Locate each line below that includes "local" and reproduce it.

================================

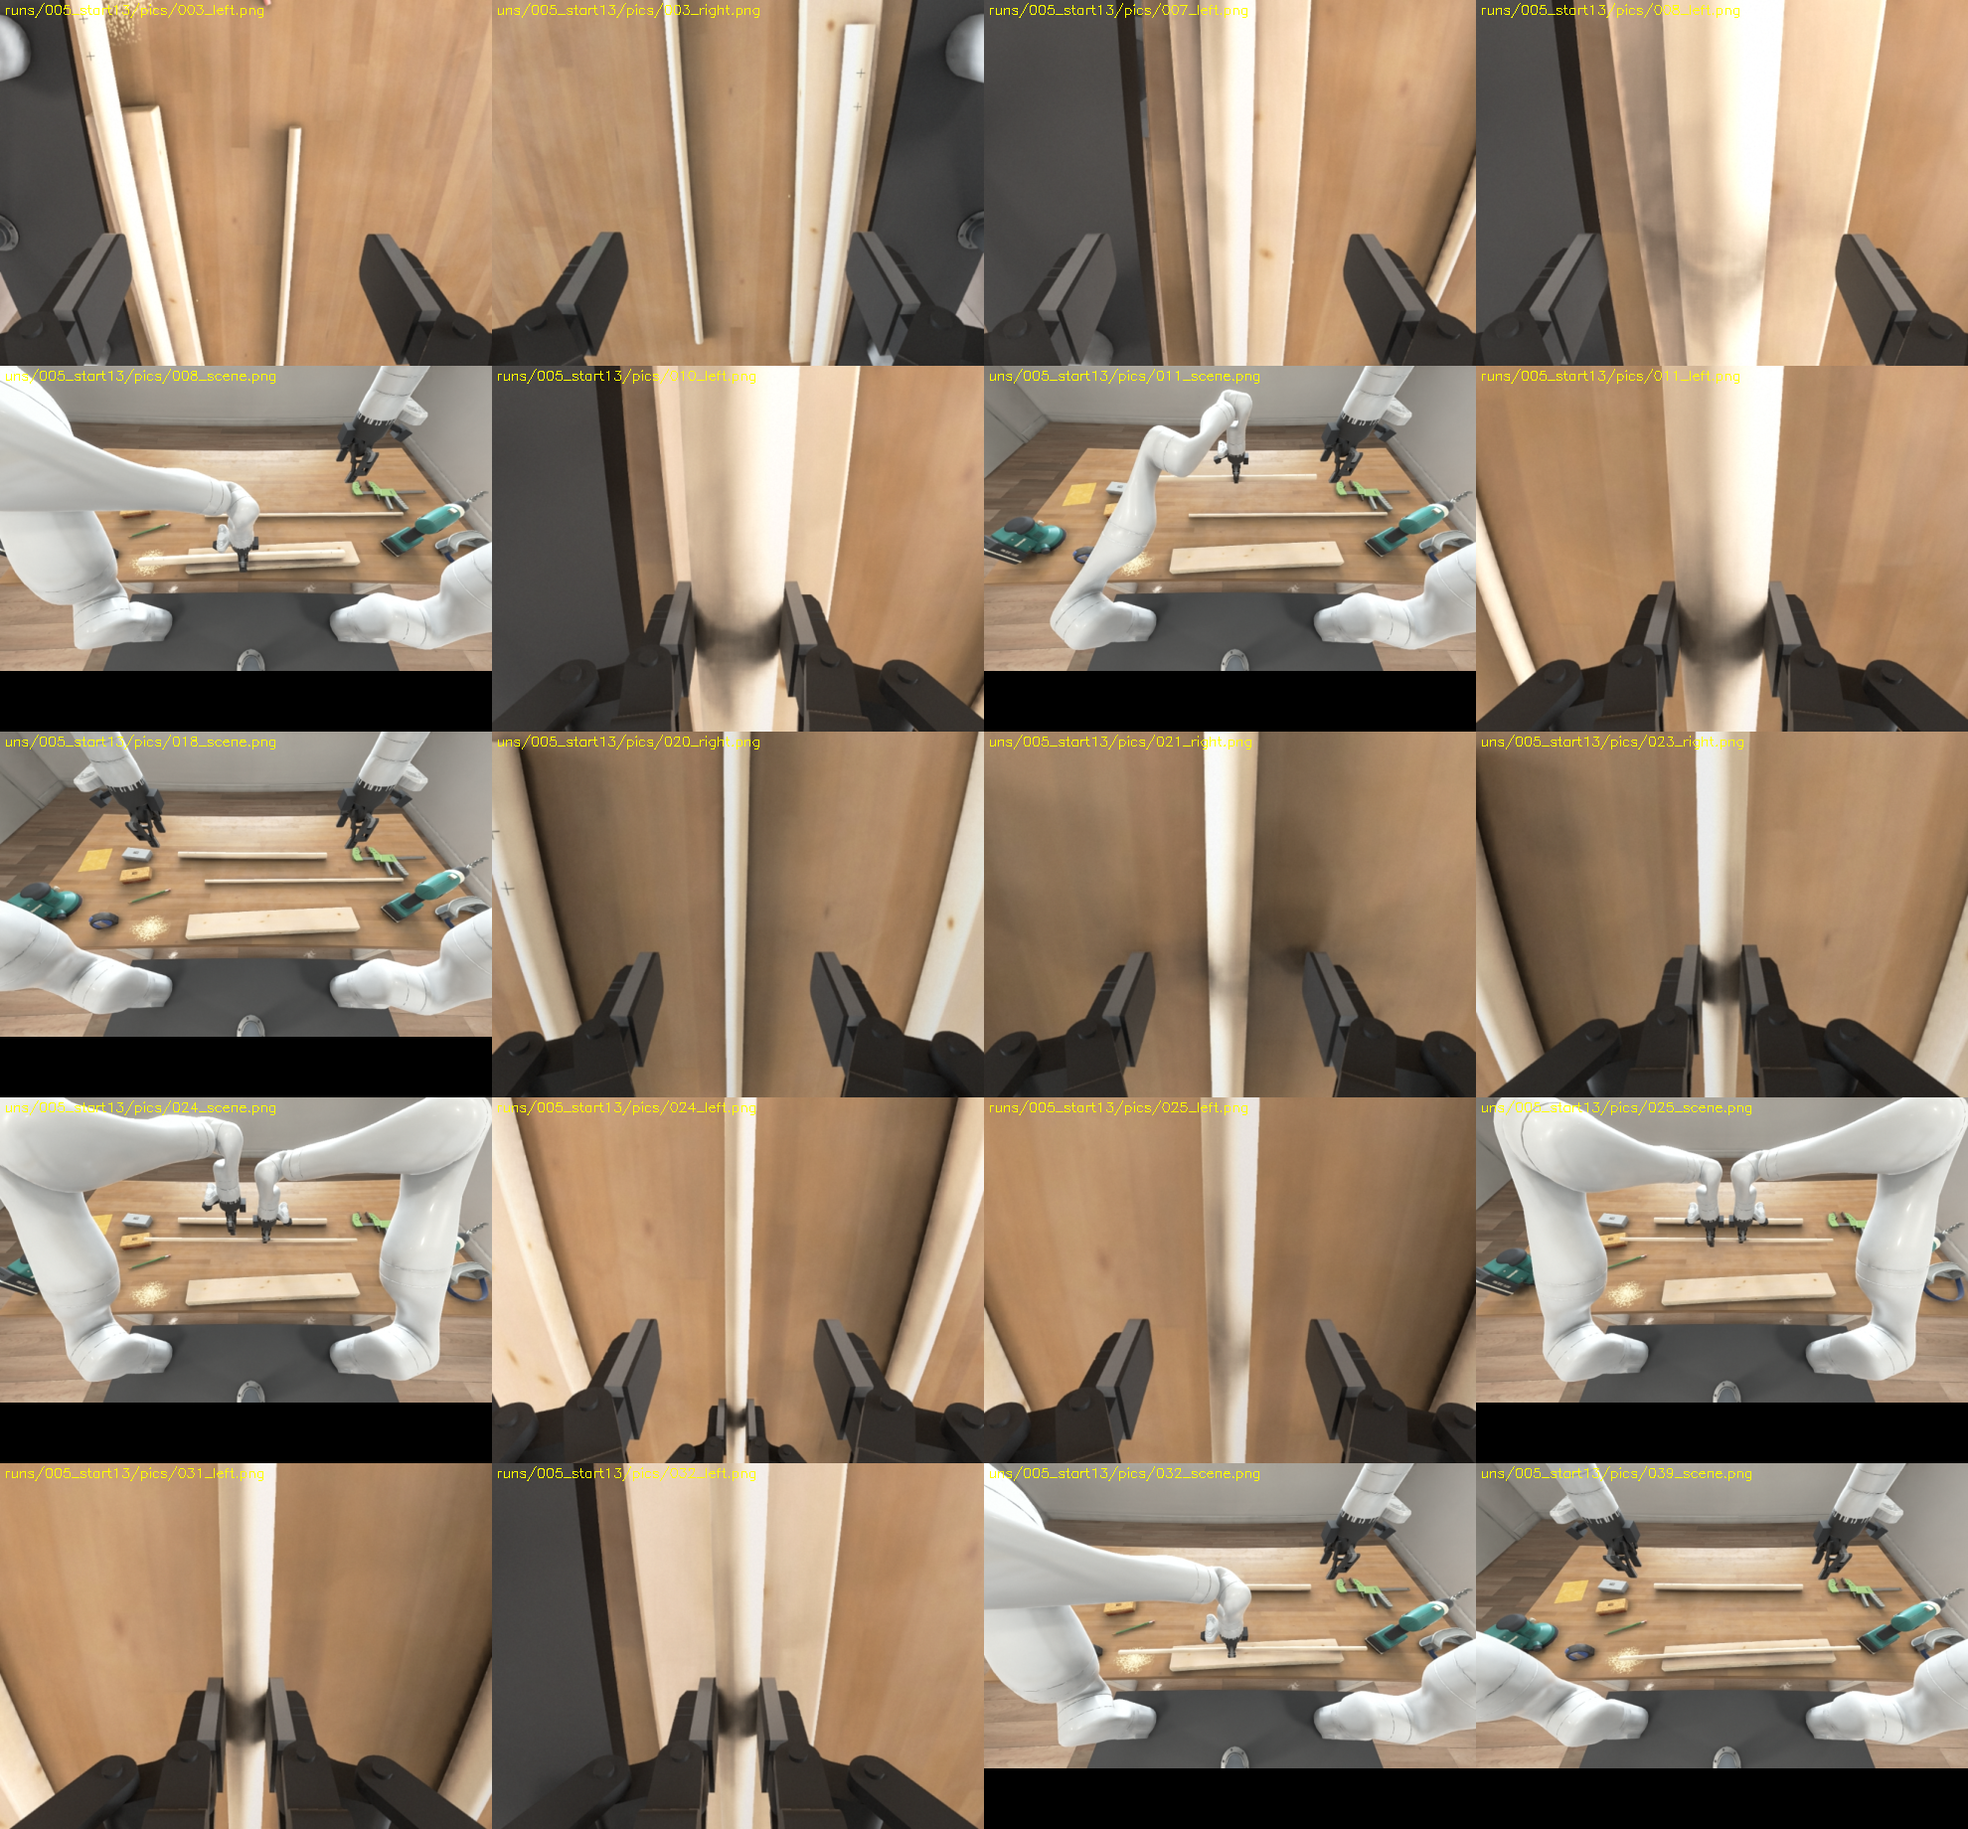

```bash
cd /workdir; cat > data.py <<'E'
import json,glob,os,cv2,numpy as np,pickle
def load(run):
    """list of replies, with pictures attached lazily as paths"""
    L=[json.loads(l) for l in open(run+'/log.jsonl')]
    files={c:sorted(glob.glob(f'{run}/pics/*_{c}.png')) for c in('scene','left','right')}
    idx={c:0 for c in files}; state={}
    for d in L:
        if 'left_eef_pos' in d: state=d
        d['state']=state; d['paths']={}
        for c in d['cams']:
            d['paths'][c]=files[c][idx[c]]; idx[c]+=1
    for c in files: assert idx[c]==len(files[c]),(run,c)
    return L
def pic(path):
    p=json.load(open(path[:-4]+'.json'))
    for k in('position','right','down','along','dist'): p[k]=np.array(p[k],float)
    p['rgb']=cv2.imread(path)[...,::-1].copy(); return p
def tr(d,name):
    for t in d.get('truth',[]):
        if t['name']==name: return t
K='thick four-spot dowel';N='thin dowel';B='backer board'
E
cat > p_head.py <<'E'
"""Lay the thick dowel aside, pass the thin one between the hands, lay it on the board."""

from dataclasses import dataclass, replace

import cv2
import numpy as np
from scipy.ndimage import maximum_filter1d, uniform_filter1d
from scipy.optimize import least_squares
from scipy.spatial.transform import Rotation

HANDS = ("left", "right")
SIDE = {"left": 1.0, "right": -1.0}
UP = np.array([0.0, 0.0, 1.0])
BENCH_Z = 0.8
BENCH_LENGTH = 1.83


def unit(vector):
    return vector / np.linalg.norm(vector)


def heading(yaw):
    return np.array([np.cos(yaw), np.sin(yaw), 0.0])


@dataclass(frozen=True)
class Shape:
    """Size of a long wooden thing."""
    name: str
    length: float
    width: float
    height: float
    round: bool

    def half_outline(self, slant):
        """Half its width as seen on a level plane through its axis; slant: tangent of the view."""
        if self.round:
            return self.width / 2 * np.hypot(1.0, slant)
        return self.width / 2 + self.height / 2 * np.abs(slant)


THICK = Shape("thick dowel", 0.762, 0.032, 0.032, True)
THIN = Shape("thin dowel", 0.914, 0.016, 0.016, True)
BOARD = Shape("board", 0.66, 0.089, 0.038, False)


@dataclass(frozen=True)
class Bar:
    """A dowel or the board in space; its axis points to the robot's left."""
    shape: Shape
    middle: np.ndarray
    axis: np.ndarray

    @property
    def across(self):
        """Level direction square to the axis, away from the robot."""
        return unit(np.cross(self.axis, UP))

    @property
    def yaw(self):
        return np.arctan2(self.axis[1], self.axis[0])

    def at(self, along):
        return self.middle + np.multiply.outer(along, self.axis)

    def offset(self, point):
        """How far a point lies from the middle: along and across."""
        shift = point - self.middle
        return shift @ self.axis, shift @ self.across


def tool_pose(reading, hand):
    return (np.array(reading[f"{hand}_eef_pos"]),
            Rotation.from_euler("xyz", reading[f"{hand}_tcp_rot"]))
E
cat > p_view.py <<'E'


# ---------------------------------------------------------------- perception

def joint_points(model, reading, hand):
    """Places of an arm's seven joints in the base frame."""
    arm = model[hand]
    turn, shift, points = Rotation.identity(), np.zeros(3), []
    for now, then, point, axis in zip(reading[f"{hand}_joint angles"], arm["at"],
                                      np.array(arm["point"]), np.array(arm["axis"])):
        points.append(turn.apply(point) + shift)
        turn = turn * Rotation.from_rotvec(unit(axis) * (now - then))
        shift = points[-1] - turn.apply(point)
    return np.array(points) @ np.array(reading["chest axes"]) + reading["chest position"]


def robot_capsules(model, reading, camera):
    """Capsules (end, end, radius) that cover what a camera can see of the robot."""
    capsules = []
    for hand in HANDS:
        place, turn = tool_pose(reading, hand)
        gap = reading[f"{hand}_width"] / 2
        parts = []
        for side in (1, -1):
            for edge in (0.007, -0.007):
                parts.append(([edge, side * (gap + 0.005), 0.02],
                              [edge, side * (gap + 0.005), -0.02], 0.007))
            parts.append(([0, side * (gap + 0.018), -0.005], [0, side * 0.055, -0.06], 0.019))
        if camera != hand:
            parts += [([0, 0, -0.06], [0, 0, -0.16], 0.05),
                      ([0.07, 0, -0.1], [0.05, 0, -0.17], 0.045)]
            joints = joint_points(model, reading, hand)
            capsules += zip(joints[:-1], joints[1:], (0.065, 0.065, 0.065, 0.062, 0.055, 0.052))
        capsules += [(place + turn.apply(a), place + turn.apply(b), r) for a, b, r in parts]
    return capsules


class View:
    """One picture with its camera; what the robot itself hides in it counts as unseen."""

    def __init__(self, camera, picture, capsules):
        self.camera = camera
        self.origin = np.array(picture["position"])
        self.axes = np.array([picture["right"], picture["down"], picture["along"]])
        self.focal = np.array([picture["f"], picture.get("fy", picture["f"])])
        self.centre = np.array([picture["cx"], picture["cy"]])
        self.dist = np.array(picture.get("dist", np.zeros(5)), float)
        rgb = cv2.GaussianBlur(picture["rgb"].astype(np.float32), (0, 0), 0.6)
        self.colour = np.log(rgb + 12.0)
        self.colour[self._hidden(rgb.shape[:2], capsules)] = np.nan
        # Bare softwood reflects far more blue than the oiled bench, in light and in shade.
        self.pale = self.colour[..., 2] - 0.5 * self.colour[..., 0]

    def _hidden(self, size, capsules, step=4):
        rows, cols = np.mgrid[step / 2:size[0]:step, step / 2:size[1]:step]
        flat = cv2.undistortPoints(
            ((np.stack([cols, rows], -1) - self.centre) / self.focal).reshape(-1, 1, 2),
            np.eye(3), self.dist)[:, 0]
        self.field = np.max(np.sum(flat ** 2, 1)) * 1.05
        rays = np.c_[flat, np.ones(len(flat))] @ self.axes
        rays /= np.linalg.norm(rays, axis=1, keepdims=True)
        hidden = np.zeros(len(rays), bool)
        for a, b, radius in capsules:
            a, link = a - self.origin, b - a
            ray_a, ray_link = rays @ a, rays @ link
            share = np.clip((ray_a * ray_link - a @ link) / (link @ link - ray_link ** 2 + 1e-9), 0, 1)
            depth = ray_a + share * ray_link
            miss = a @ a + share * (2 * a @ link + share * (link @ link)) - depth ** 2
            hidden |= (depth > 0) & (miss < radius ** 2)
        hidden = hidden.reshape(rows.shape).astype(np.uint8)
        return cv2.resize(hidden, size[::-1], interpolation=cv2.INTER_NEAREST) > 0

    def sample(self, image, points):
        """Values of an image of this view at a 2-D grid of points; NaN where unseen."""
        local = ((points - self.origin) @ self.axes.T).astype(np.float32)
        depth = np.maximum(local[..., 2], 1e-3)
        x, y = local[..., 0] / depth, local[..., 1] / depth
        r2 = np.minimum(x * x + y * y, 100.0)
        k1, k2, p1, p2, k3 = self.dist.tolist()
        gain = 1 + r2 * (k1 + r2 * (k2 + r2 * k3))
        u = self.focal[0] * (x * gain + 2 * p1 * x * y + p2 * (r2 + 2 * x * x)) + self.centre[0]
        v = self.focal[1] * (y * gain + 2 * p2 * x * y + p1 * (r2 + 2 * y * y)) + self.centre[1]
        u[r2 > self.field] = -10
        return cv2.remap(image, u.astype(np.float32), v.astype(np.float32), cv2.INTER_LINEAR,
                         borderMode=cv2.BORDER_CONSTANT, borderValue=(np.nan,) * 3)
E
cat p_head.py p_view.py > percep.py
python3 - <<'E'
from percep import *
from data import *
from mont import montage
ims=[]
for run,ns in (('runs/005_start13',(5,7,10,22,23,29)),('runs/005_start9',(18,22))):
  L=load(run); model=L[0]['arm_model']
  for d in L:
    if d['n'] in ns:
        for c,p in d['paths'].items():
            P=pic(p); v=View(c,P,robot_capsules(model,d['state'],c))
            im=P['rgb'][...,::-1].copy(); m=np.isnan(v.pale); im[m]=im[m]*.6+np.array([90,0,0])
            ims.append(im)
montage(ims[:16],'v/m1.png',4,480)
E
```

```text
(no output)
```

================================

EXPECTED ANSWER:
        local = ((points - self.origin) @ self.axes.T).astype(np.float32)
        depth = np.maximum(local[..., 2], 1e-3)
        x, y = local[..., 0] / depth, local[..., 1] / depth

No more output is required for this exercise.